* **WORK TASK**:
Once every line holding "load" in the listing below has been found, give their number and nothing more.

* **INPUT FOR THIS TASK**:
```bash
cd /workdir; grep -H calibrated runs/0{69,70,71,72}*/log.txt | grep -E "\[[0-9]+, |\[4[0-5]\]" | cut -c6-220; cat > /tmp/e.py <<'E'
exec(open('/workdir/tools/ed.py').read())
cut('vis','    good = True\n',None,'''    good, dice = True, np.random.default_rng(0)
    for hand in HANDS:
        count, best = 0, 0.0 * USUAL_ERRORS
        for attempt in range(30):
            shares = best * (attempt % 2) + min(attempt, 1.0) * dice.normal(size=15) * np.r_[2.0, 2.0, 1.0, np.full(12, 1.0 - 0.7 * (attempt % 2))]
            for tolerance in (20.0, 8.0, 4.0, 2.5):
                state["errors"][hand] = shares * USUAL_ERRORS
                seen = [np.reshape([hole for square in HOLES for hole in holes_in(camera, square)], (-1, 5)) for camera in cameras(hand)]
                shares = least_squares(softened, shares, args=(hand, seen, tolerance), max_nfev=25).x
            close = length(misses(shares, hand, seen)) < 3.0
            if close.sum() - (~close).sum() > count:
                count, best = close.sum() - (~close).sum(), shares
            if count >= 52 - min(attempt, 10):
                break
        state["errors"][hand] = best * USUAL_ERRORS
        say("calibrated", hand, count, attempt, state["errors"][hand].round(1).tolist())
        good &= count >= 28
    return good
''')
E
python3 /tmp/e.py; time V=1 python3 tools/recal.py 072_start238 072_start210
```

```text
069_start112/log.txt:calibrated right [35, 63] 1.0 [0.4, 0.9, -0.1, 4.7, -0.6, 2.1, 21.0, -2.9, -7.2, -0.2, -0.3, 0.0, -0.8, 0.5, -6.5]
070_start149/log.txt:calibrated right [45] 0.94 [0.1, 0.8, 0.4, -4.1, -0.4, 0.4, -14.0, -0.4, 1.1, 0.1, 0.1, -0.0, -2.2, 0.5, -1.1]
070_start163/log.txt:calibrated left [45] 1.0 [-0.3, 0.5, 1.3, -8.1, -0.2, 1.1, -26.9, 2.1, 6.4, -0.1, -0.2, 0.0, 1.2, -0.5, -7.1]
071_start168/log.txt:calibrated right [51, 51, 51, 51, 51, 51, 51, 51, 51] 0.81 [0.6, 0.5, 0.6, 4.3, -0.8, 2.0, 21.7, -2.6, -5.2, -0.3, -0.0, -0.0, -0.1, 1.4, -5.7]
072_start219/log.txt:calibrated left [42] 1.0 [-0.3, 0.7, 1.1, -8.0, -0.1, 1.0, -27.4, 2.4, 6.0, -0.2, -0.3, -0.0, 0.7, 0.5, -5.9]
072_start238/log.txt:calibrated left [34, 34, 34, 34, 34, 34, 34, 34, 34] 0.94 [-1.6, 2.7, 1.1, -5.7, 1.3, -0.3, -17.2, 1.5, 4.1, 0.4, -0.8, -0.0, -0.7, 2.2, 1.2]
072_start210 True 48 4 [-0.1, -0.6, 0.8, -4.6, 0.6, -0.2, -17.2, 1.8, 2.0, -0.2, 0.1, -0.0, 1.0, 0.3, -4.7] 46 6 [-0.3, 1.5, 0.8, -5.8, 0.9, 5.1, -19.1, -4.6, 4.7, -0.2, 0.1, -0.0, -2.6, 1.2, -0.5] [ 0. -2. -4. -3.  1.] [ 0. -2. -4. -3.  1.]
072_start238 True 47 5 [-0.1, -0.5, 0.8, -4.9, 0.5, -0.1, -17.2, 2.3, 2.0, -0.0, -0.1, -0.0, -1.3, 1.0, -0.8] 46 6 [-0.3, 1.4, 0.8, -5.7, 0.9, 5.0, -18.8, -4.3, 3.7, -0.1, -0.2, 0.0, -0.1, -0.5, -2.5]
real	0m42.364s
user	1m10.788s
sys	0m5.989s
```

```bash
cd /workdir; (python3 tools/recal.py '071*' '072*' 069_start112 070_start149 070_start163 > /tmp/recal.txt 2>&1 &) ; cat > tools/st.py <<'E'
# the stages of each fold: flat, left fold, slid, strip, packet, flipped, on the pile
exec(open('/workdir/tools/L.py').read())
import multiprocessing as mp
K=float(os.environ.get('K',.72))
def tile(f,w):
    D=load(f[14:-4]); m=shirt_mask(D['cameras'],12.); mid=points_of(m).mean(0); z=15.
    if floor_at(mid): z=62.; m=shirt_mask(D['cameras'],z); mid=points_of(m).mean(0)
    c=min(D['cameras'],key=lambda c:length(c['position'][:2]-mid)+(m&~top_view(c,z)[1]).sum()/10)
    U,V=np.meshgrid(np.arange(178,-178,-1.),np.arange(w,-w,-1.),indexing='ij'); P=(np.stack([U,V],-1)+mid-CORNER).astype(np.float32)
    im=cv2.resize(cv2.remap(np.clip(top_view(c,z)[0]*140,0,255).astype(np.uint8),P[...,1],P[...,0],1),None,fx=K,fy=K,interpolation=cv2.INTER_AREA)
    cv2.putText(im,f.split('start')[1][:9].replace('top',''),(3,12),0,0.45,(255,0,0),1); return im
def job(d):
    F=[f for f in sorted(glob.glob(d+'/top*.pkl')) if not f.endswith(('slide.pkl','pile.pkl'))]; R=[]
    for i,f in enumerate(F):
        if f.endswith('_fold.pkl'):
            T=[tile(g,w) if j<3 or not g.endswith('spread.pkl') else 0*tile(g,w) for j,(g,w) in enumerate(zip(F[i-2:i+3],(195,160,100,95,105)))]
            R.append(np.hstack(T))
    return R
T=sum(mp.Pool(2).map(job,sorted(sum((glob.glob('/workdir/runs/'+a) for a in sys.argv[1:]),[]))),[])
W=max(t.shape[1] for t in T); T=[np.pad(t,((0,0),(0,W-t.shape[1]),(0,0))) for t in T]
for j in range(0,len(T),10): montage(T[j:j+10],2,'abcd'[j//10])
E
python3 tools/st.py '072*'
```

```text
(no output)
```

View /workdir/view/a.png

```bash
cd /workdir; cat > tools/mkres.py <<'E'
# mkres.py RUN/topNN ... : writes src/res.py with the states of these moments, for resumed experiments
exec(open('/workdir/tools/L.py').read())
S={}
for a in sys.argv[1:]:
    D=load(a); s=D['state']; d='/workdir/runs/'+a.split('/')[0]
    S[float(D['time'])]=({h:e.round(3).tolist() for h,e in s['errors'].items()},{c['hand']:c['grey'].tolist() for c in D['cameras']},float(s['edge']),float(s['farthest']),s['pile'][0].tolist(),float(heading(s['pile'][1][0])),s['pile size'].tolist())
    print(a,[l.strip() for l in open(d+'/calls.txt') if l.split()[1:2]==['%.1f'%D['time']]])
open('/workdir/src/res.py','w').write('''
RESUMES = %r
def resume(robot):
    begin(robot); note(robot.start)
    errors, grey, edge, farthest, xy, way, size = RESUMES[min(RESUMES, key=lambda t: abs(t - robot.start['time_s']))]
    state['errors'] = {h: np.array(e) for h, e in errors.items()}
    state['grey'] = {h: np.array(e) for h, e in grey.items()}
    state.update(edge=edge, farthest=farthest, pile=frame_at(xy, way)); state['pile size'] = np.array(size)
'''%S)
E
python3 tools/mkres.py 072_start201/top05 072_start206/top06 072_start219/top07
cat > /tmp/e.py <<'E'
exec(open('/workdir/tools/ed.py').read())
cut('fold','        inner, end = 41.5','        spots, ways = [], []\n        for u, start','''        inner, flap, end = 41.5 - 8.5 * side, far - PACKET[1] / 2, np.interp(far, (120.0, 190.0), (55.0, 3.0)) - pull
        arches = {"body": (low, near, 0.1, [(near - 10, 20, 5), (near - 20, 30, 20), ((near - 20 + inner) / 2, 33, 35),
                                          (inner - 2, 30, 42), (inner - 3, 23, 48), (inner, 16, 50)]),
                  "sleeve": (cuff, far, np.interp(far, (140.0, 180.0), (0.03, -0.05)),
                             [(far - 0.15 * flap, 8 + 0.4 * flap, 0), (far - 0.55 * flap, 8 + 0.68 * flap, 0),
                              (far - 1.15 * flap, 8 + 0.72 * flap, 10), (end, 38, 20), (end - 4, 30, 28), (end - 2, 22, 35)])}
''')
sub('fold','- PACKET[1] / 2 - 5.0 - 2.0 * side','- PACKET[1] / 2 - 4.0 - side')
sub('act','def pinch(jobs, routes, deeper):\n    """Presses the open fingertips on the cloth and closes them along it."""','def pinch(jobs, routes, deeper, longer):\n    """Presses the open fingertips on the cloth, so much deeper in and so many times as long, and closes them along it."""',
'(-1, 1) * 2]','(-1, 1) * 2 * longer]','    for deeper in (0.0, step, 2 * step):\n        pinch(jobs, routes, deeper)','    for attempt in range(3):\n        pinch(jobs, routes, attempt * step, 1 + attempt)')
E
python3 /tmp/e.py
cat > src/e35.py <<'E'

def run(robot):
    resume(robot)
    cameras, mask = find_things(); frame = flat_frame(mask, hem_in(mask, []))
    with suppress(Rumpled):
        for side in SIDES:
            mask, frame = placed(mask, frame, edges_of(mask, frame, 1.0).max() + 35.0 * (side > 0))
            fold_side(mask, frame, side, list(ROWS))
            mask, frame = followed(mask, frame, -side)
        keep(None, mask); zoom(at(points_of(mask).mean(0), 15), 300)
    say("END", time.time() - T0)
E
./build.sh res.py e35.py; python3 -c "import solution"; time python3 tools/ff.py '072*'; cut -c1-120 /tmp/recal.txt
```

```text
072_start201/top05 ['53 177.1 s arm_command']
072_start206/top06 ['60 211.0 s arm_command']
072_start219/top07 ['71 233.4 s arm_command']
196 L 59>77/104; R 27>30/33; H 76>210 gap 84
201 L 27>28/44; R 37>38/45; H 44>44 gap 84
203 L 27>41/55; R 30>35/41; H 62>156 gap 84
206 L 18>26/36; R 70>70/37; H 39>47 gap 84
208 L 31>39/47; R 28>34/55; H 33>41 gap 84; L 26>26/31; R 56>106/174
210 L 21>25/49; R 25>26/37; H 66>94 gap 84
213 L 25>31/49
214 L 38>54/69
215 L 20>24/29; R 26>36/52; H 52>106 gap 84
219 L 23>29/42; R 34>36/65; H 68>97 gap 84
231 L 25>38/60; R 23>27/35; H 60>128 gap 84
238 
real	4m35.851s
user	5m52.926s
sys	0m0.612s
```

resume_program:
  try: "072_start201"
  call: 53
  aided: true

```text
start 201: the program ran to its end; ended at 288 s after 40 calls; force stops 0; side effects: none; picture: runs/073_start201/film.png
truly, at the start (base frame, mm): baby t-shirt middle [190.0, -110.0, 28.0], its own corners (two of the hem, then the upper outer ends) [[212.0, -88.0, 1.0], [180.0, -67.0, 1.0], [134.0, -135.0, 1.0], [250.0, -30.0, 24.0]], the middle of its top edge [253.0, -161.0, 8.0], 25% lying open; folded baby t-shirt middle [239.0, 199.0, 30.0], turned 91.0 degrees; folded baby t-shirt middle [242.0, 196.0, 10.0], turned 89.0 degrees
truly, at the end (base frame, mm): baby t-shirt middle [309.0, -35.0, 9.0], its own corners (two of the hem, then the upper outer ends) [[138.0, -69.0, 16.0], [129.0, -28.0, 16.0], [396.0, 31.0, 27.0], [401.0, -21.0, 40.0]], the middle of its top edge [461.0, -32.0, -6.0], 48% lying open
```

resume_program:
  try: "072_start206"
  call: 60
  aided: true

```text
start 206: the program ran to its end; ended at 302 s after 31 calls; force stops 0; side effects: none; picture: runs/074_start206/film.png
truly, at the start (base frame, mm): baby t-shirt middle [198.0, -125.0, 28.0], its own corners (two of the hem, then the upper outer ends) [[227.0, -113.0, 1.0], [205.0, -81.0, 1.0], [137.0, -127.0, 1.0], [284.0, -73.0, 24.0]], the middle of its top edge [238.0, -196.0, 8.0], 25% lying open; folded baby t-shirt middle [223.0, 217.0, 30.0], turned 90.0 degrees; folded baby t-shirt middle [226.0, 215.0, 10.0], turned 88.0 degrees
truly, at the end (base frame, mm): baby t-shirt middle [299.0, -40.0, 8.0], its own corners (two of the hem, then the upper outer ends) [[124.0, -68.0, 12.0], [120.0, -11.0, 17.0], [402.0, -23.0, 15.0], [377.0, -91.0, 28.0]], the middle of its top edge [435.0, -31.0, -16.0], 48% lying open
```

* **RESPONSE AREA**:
2